By Super Neuro
In criminal detective movies and TV dramas, we often see the appearance of "handwriting identification experts". These people will make a preliminary judgment on a person's identity, age, and mentality based on the handwriting left at the scene.
Now, AI can be used to directly determine the writer’s nationality, thus eliminating the need for more investigation and evidence collection work.
In the 1980s, a so-called Nazi collector came to a German publishing house with 60 copies of "Hitler's Diaries."
The publisher bought the diaries for $2.3 million and sold the reprint rights to several foreign newspapers.
The Times invited several experts to examine a copy of Hitler's handwriting, and the experts concluded that it was real! This is Hitler's handwriting!
However, subsequent ultraviolet testing revealed the presence of a special ingredient in the paper of this set of diaries, which was actually only used in 1954.
This set of diaries is definitely a forgery, so are the experts’ handwriting identification results also wrong?
In fact, no, the final investigation found that the real data sets used for comparison, the so-called "manuscripts", were actually forged by the fraudulent collector.
Handwriting identification is important
Handwriting is a special trace that can reflect a person's unique writing habits. Handwriting identification is to compare and identify two or more parts of notes to determine whether they are written by the same person.
Handwriting identification is also often used to deal with disputes over artworks, contracts, wills, etc.Now, AI can be used to directly conduct handwriting identification to confirm nationality.
Currently only targeting five countries
Through this algorithm, AI can analyze a person's handwritten English text to determine their nationality.
Currently, this technology can only determine whether the nationality of the participants belongs to the five countries of Malaysia, Iran, China, Bangladesh and India.
The researchers selected 100 people from these countries as experimental subjects and asked them to handwrite a 500-line English article as a data set for machine learning.
Through a tool called "Cloud Of Line Distribution (COLD)",The researchers were able to break down each letter into lines and determine their nationality by measuring how straight or curvy the lines were.
Experiments have shown that COLD is well compatible with machine learning algorithms. It is more effective than most existing methods in determining nationality, and the prediction accuracy for some countries has been more than doubled.
The writing habits of different countries are the key for COLD to determine nationality.
for exampleChinese people are used to writing in square characters and use straighter lines when writing English letters, while Indians are used to writing with curves, so there are more curved parts when spelling letters.
How does COLD work?
COLD is a tool specifically used for text analysis. In addition to its application in handwriting analysis, it is also widely used for arbitrary text detection in fields such as videos and license plate images.
This method can analyze text features, then classify the text based on random forests and generate dense points in the corresponding polar coordinate domain.
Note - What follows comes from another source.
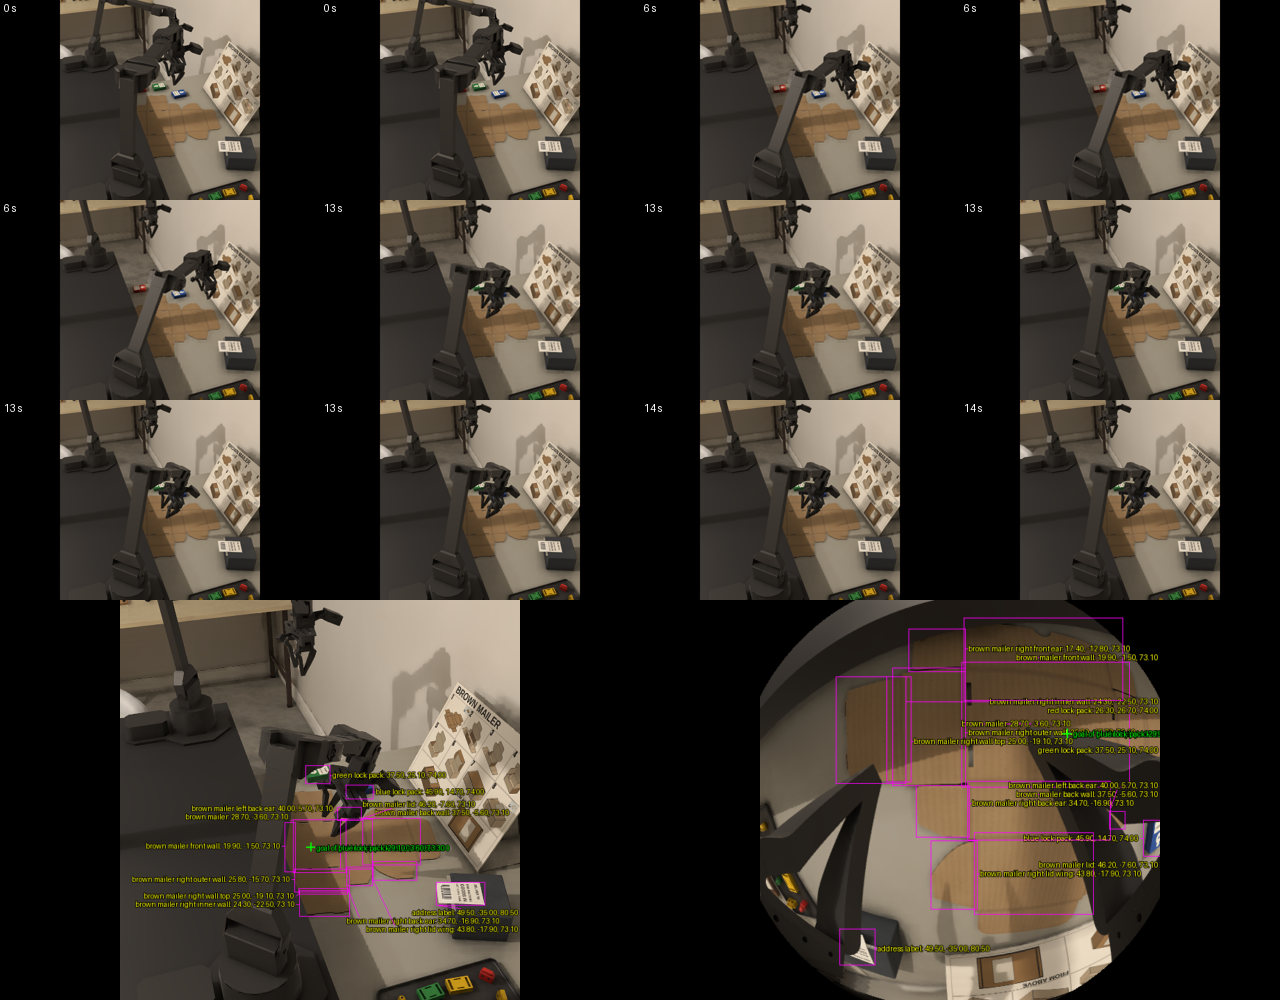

These points are not randomly distributed, but are infinitely close to the country with the greatest similarity. Therefore, as the distribution of characters changes, the distribution of nationals will also change. As long as the data is rich enough, it is easy to draw conclusions through SVM (Support Vector Machine).
The results of AI analysis cannot be fully trusted
Previously, we rarely heard about research on handwriting analysis, perhaps because its application scenarios had not been determined.
However, researchers from China, India and Malaysia believe that the technology can help police conduct criminal investigations and is more effective than general image recognition technology.
Traditional forensic identification method
In fact, the police have already used biometric technology in many areas of investigation, and face recognition is one of the most commonly used methods. The emergence of handwriting recognition will also become a powerful supplement to this technology to a certain extent.
However, this technology is still in the experimental stage, and whether it can be used in actual scenarios remains to be considered.
Like most biometric technologies, handwriting recognition faces some of the privacy or civil rights issues raised by this or similar technologies.
In addition, how to ensure that the data used for machine learning does not make wrong decisions due to bias is also a problem that needs to be solved urgently.